Vers un système de gestion foncière entièrement dématérialisé
Pour répondre à ces défis, la DGID a engagé un projet d'acquisition d'un système intégré de gestion foncière, destiné à dématérialiser l'ensemble des procédures métiers liées au foncier.
Cette réforme numérique vise la mise en place d'un bloc foncier cohérent, articulé autour de trois ambitions majeures : sécuriser les droits de propriété au bénéfice des citoyens, des collectivités territoriales et des investisseurs ; renforcer la transparence et la traçabilité des décisions foncières, conditions essentielles à l'instauration de la confiance ; et améliorer la gouvernance économique et fiscale grâce à une meilleure connaissance du tissu économique, à l'élargissement de l'assiette fiscale et à une mobilisation plus efficace des ressources internes.

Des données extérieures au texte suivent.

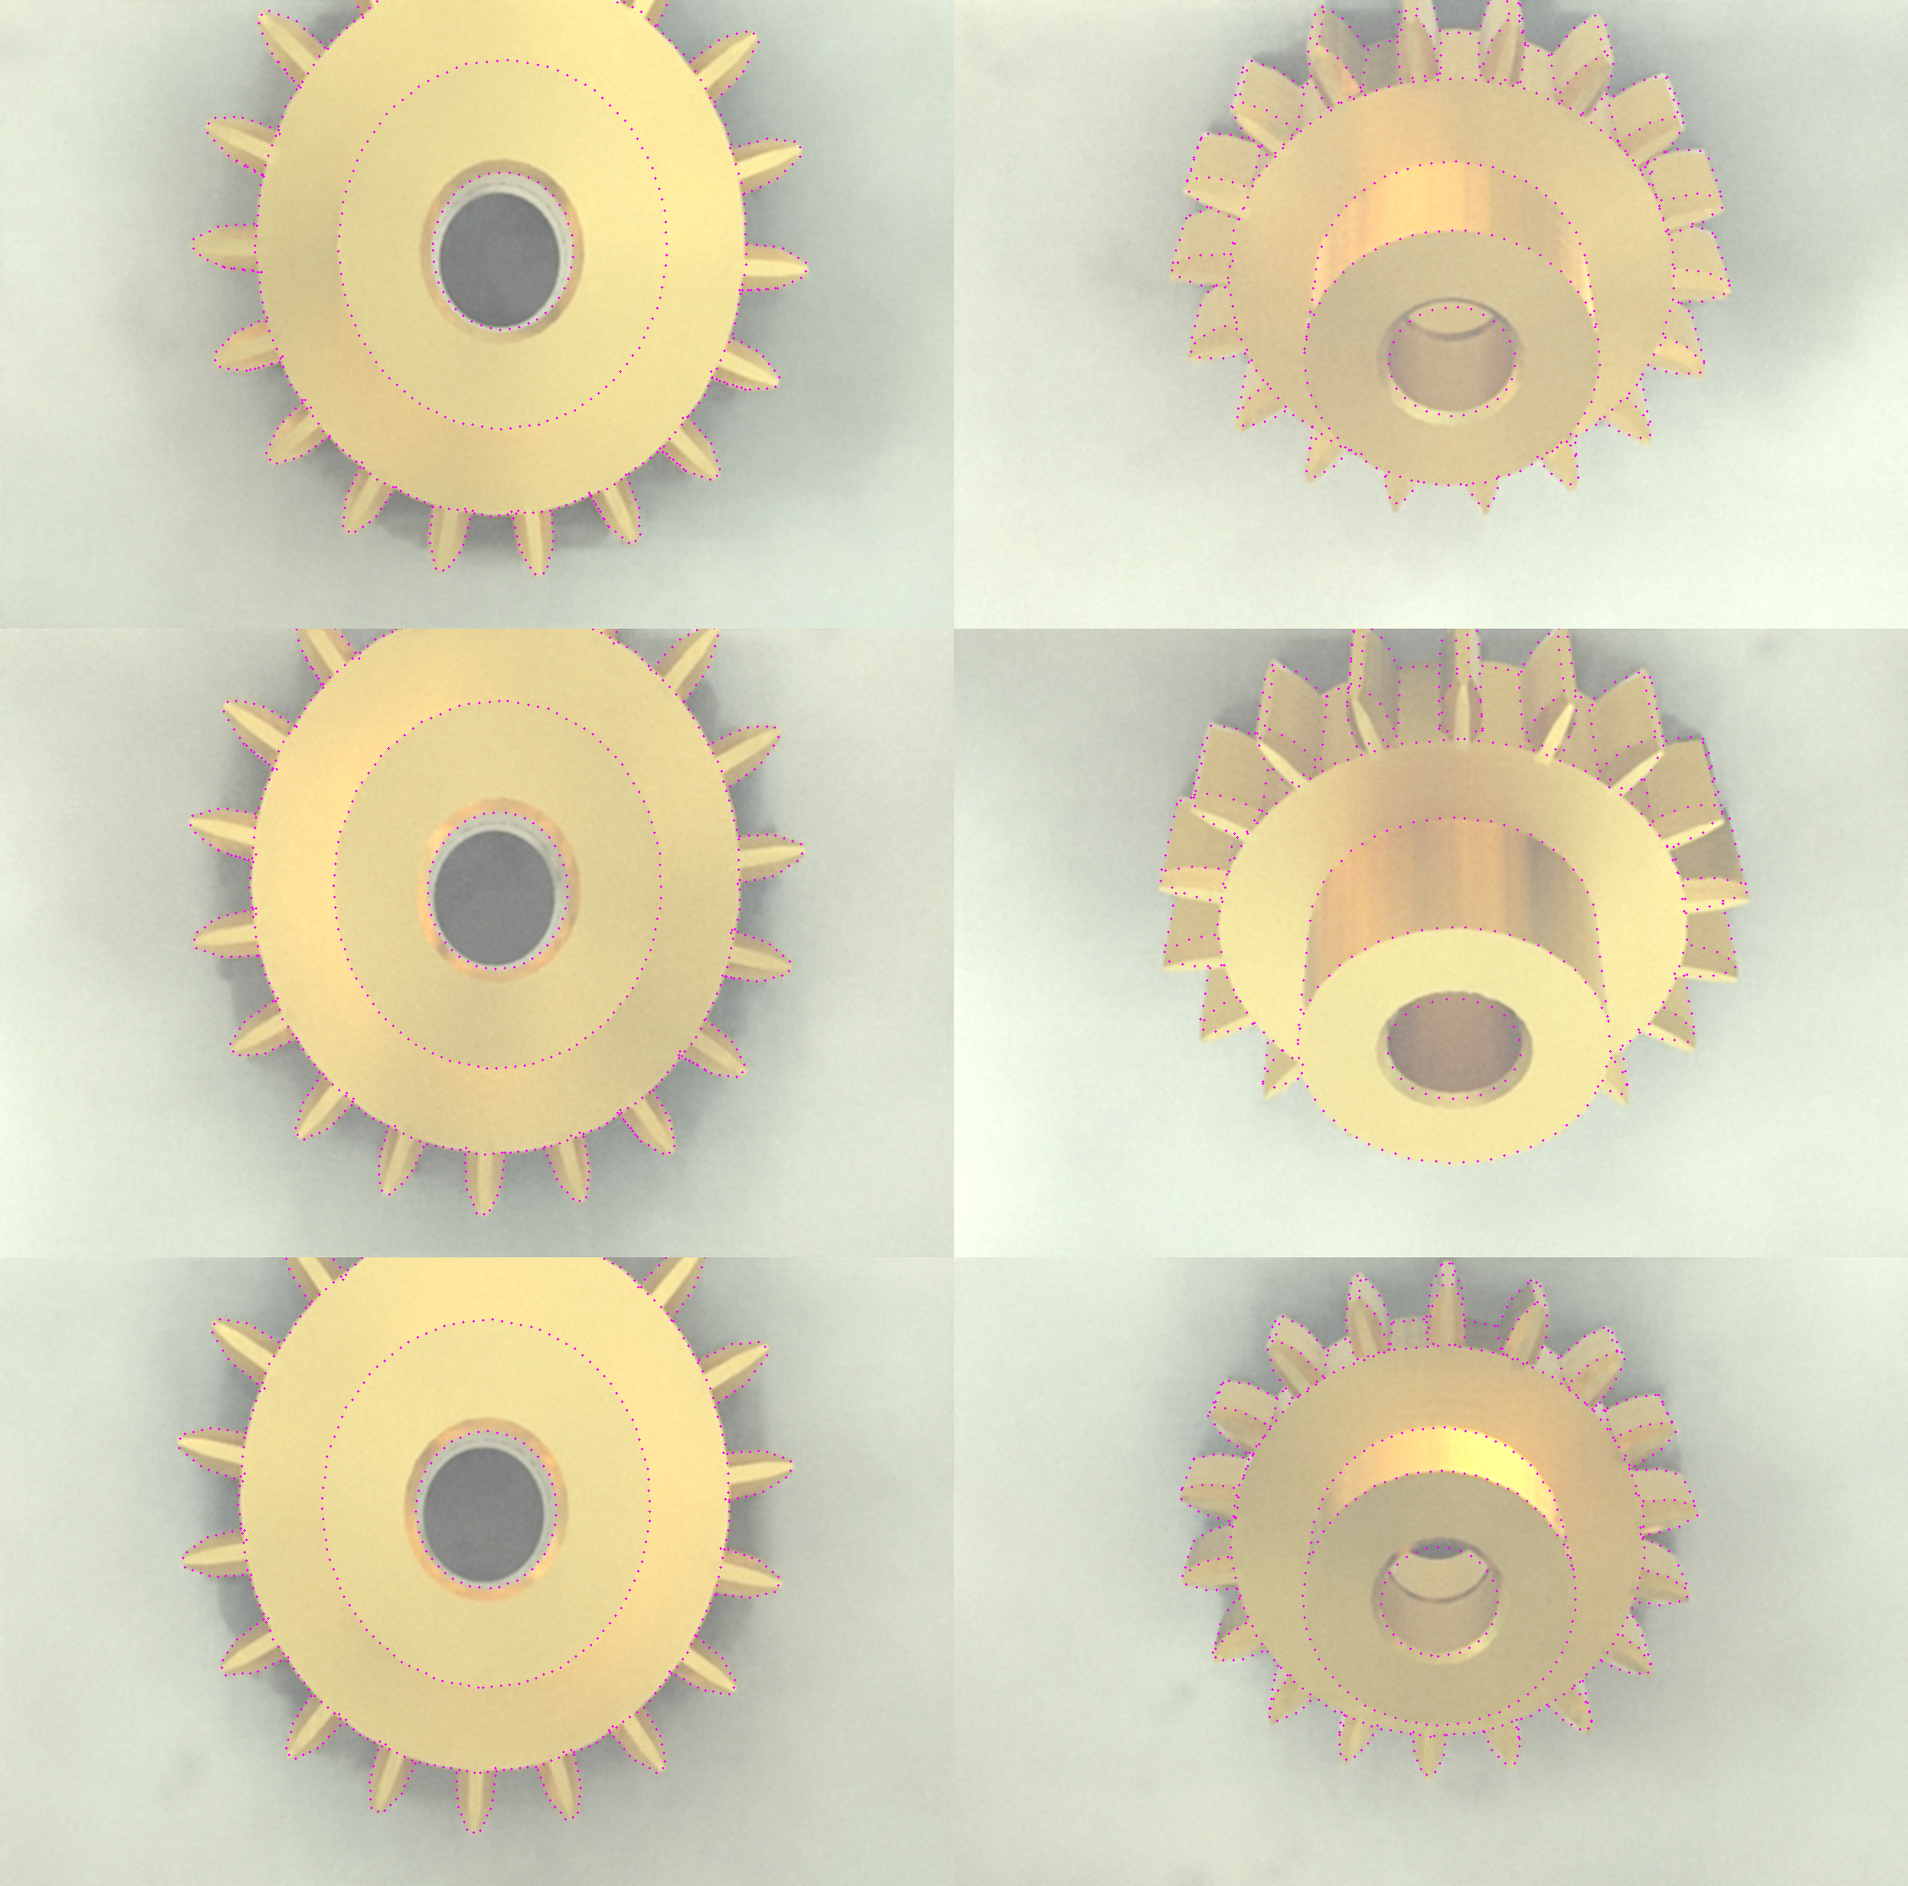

À travers ce panel, la DGID a réaffirmé sa volonté d'inscrire la transformation numérique du foncier au cœur des politiques publiques. Une démarche visant non seulement à moderniser l'administration, mais aussi à garantir un accès équitable, sécurisé et transparent à la propriété, condition essentielle d'un développement territorial inclusif et durable.
Ce rendez-vous de la FIDAK 2025 aura ainsi permis de poser les bases d'une réflexion collective sur l'avenir du foncier au Sénégal, à l'ère de la digitalisation des services publics.